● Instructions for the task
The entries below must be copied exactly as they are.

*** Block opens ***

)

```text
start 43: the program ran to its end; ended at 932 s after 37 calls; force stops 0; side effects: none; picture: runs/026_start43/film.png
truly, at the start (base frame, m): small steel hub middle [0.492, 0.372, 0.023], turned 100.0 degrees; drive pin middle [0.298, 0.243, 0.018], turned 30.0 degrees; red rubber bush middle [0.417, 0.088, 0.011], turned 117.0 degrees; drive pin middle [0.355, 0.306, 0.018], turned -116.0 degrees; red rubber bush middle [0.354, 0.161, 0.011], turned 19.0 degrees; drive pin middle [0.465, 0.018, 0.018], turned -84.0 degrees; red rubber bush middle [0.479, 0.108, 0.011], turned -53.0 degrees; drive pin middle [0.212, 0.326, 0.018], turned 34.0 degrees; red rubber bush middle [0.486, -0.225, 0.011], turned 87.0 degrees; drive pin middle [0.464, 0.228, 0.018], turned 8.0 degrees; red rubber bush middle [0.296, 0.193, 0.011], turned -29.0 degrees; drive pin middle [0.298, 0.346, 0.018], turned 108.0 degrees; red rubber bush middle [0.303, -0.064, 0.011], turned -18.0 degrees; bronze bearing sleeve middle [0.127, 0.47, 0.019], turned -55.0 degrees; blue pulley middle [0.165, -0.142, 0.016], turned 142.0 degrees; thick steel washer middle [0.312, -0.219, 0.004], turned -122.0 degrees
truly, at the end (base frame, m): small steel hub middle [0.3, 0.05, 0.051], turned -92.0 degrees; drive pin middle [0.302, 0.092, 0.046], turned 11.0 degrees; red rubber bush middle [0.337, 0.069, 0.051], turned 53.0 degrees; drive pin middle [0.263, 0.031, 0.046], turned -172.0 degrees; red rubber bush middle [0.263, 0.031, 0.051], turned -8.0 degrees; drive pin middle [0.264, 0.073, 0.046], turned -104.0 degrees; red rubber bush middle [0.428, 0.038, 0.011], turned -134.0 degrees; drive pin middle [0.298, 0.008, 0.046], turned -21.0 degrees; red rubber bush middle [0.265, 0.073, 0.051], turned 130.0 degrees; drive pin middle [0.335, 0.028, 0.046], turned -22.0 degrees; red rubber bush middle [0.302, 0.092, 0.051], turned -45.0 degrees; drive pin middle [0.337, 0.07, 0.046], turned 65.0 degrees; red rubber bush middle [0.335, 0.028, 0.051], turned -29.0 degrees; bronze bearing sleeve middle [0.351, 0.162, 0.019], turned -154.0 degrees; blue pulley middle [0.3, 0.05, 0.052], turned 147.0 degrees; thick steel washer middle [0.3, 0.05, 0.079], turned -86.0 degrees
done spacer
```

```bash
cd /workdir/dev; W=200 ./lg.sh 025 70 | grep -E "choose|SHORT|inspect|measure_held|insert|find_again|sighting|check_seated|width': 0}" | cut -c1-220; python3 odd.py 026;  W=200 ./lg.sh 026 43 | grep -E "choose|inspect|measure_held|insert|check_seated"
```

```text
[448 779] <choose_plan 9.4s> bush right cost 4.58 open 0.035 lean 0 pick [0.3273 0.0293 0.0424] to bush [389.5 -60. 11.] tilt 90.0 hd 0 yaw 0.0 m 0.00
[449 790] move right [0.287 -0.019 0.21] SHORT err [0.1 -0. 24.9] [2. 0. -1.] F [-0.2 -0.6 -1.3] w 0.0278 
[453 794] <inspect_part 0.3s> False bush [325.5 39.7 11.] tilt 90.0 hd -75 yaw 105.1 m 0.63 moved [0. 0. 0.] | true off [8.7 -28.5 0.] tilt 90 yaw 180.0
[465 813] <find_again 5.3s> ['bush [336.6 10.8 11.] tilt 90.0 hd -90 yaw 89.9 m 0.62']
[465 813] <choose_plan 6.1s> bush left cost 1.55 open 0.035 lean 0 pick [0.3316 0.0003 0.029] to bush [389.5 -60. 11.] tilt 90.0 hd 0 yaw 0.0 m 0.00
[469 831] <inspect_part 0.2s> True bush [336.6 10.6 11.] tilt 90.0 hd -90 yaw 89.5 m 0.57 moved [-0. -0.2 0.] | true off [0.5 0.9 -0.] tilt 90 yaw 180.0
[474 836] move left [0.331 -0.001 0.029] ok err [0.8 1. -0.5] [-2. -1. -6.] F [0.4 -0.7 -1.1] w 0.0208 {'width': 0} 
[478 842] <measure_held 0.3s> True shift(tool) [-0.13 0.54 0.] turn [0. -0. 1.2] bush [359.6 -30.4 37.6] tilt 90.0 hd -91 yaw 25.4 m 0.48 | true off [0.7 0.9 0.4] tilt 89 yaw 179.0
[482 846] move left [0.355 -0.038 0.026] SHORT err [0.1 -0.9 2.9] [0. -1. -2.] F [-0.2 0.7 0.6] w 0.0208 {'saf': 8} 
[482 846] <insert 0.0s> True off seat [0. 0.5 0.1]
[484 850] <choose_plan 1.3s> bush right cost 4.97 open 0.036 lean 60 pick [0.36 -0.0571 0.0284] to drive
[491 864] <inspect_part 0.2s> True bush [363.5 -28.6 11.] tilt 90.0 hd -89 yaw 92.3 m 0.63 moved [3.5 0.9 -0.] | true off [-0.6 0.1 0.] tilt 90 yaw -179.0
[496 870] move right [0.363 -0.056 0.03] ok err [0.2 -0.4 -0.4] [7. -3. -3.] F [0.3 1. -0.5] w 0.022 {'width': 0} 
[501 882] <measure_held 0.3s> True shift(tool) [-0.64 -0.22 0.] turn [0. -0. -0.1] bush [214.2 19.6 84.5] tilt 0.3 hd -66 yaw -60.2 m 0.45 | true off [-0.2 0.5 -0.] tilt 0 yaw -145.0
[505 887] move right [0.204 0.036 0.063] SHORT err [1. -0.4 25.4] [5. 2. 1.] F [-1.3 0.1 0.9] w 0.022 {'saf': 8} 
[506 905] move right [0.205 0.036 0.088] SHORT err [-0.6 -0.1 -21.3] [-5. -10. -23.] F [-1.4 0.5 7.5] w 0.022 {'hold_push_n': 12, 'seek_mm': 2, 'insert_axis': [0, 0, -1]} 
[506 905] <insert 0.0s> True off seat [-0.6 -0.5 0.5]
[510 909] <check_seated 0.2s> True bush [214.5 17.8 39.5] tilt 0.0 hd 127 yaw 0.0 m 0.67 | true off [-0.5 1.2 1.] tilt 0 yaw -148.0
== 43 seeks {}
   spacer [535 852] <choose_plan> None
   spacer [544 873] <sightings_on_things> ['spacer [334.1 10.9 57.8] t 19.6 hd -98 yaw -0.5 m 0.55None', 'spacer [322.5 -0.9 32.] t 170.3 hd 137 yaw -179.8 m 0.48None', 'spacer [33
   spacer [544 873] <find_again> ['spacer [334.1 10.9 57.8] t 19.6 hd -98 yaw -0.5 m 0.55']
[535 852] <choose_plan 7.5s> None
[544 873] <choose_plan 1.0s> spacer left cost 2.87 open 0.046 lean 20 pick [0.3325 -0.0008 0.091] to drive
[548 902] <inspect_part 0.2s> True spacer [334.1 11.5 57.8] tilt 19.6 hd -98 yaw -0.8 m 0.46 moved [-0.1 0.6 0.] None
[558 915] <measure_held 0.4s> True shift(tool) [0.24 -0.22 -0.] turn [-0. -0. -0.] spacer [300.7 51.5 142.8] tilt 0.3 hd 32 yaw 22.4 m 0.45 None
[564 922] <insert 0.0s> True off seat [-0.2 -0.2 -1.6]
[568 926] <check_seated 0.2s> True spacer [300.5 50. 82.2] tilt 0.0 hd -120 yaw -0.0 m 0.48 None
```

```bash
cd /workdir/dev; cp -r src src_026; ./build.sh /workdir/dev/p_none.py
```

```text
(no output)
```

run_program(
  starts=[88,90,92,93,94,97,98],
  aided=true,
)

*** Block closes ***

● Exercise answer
)

```text
start 43: the program ran to its end; ended at 932 s after 37 calls; force stops 0; side effects: none; picture: runs/026_start43/film.png
truly, at the start (base frame, m): small steel hub middle [0.492, 0.372, 0.023], turned 100.0 degrees; drive pin middle [0.298, 0.243, 0.018], turned 30.0 degrees; red rubber bush middle [0.417, 0.088, 0.011], turned 117.0 degrees; drive pin middle [0.355, 0.306, 0.018], turned -116.0 degrees; red rubber bush middle [0.354, 0.161, 0.011], turned 19.0 degrees; drive pin middle [0.465, 0.018, 0.018], turned -84.0 degrees; red rubber bush middle [0.479, 0.108, 0.011], turned -53.0 degrees; drive pin middle [0.212, 0.326, 0.018], turned 34.0 degrees; red rubber bush middle [0.486, -0.225, 0.011], turned 87.0 degrees; drive pin middle [0.464, 0.228, 0.018], turned 8.0 degrees; red rubber bush middle [0.296, 0.193, 0.011], turned -29.0 degrees; drive pin middle [0.298, 0.346, 0.018], turned 108.0 degrees; red rubber bush middle [0.303, -0.064, 0.011], turned -18.0 degrees; bronze bearing sleeve middle [0.127, 0.47, 0.019], turned -55.0 degrees; blue pulley middle [0.165, -0.142, 0.016], turned 142.0 degrees; thick steel washer middle [0.312, -0.219, 0.004], turned -122.0 degrees
truly, at the end (base frame, m): small steel hub middle [0.3, 0.05, 0.051], turned -92.0 degrees; drive pin middle [0.302, 0.092, 0.046], turned 11.0 degrees; red rubber bush middle [0.337, 0.069, 0.051], turned 53.0 degrees; drive pin middle [0.263, 0.031, 0.046], turned -172.0 degrees; red rubber bush middle [0.263, 0.031, 0.051], turned -8.0 degrees; drive pin middle [0.264, 0.073, 0.046], turned -104.0 degrees; red rubber bush middle [0.428, 0.038, 0.011], turned -134.0 degrees; drive pin middle [0.298, 0.008, 0.046], turned -21.0 degrees; red rubber bush middle [0.265, 0.073, 0.051], turned 130.0 degrees; drive pin middle [0.335, 0.028, 0.046], turned -22.0 degrees; red rubber bush middle [0.302, 0.092, 0.051], turned -45.0 degrees; drive pin middle [0.337, 0.07, 0.046], turned 65.0 degrees; red rubber bush middle [0.335, 0.028, 0.051], turned -29.0 degrees; bronze bearing sleeve middle [0.351, 0.162, 0.019], turned -154.0 degrees; blue pulley middle [0.3, 0.05, 0.052], turned 147.0 degrees; thick steel washer middle [0.3, 0.05, 0.079], turned -86.0 degrees
done spacer
```

```bash
cd /workdir/dev; W=200 ./lg.sh 025 70 | grep -E "choose|SHORT|inspect|measure_held|insert|find_again|sighting|check_seated|width': 0}" | cut -c1-220; python3 odd.py 026;  W=200 ./lg.sh 026 43 | grep -E "choose|inspect|measure_held|insert|check_seated"
```

```text
[448 779] <choose_plan 9.4s> bush right cost 4.58 open 0.035 lean 0 pick [0.3273 0.0293 0.0424] to bush [389.5 -60. 11.] tilt 90.0 hd 0 yaw 0.0 m 0.00
[449 790] move right [0.287 -0.019 0.21] SHORT err [0.1 -0. 24.9] [2. 0. -1.] F [-0.2 -0.6 -1.3] w 0.0278 
[453 794] <inspect_part 0.3s> False bush [325.5 39.7 11.] tilt 90.0 hd -75 yaw 105.1 m 0.63 moved [0. 0. 0.] | true off [8.7 -28.5 0.] tilt 90 yaw 180.0
[465 813] <find_again 5.3s> ['bush [336.6 10.8 11.] tilt 90.0 hd -90 yaw 89.9 m 0.62']
[465 813] <choose_plan 6.1s> bush left cost 1.55 open 0.035 lean 0 pick [0.3316 0.0003 0.029] to bush [389.5 -60. 11.] tilt 90.0 hd 0 yaw 0.0 m 0.00
[469 831] <inspect_part 0.2s> True bush [336.6 10.6 11.] tilt 90.0 hd -90 yaw 89.5 m 0.57 moved [-0. -0.2 0.] | true off [0.5 0.9 -0.] tilt 90 yaw 180.0
[474 836] move left [0.331 -0.001 0.029] ok err [0.8 1. -0.5] [-2. -1. -6.] F [0.4 -0.7 -1.1] w 0.0208 {'width': 0} 
[478 842] <measure_held 0.3s> True shift(tool) [-0.13 0.54 0.] turn [0. -0. 1.2] bush [359.6 -30.4 37.6] tilt 90.0 hd -91 yaw 25.4 m 0.48 | true off [0.7 0.9 0.4] tilt 89 yaw 179.0
[482 846] move left [0.355 -0.038 0.026] SHORT err [0.1 -0.9 2.9] [0. -1. -2.] F [-0.2 0.7 0.6] w 0.0208 {'saf': 8} 
[482 846] <insert 0.0s> True off seat [0. 0.5 0.1]
[484 850] <choose_plan 1.3s> bush right cost 4.97 open 0.036 lean 60 pick [0.36 -0.0571 0.0284] to drive
[491 864] <inspect_part 0.2s> True bush [363.5 -28.6 11.] tilt 90.0 hd -89 yaw 92.3 m 0.63 moved [3.5 0.9 -0.] | true off [-0.6 0.1 0.] tilt 90 yaw -179.0
[496 870] move right [0.363 -0.056 0.03] ok err [0.2 -0.4 -0.4] [7. -3. -3.] F [0.3 1. -0.5] w 0.022 {'width': 0} 
[501 882] <measure_held 0.3s> True shift(tool) [-0.64 -0.22 0.] turn [0. -0. -0.1] bush [214.2 19.6 84.5] tilt 0.3 hd -66 yaw -60.2 m 0.45 | true off [-0.2 0.5 -0.] tilt 0 yaw -145.0
[505 887] move right [0.204 0.036 0.063] SHORT err [1. -0.4 25.4] [5. 2. 1.] F [-1.3 0.1 0.9] w 0.022 {'saf': 8} 
[506 905] move right [0.205 0.036 0.088] SHORT err [-0.6 -0.1 -21.3] [-5. -10. -23.] F [-1.4 0.5 7.5] w 0.022 {'hold_push_n': 12, 'seek_mm': 2, 'insert_axis': [0, 0, -1]} 
[506 905] <insert 0.0s> True off seat [-0.6 -0.5 0.5]
[510 909] <check_seated 0.2s> True bush [214.5 17.8 39.5] tilt 0.0 hd 127 yaw 0.0 m 0.67 | true off [-0.5 1.2 1.] tilt 0 yaw -148.0
== 43 seeks {}
   spacer [535 852] <choose_plan> None
   spacer [544 873] <sightings_on_things> ['spacer [334.1 10.9 57.8] t 19.6 hd -98 yaw -0.5 m 0.55None', 'spacer [322.5 -0.9 32.] t 170.3 hd 137 yaw -179.8 m 0.48None', 'spacer [33
   spacer [544 873] <find_again> ['spacer [334.1 10.9 57.8] t 19.6 hd -98 yaw -0.5 m 0.55']
[535 852] <choose_plan 7.5s> None
[544 873] <choose_plan 1.0s> spacer left cost 2.87 open 0.046 lean 20 pick [0.3325 -0.0008 0.091] to drive
[548 902] <inspect_part 0.2s> True spacer [334.1 11.5 57.8] tilt 19.6 hd -98 yaw -0.8 m 0.46 moved [-0.1 0.6 0.] None
[558 915] <measure_held 0.4s> True shift(tool) [0.24 -0.22 -0.] turn [-0. -0. -0.] spacer [300.7 51.5 142.8] tilt 0.3 hd 32 yaw 22.4 m 0.45 None
[564 922] <insert 0.0s> True off seat [-0.2 -0.2 -1.6]
[568 926] <check_seated 0.2s> True spacer [300.5 50. 82.2] tilt 0.0 hd -120 yaw -0.0 m 0.48 None
```

```bash
cd /workdir/dev; cp -r src src_026; ./build.sh /workdir/dev/p_none.py
```

```text
(no output)
```

run_program(
  starts=[88,90,92,93,94,97,98],
  aided=true,
)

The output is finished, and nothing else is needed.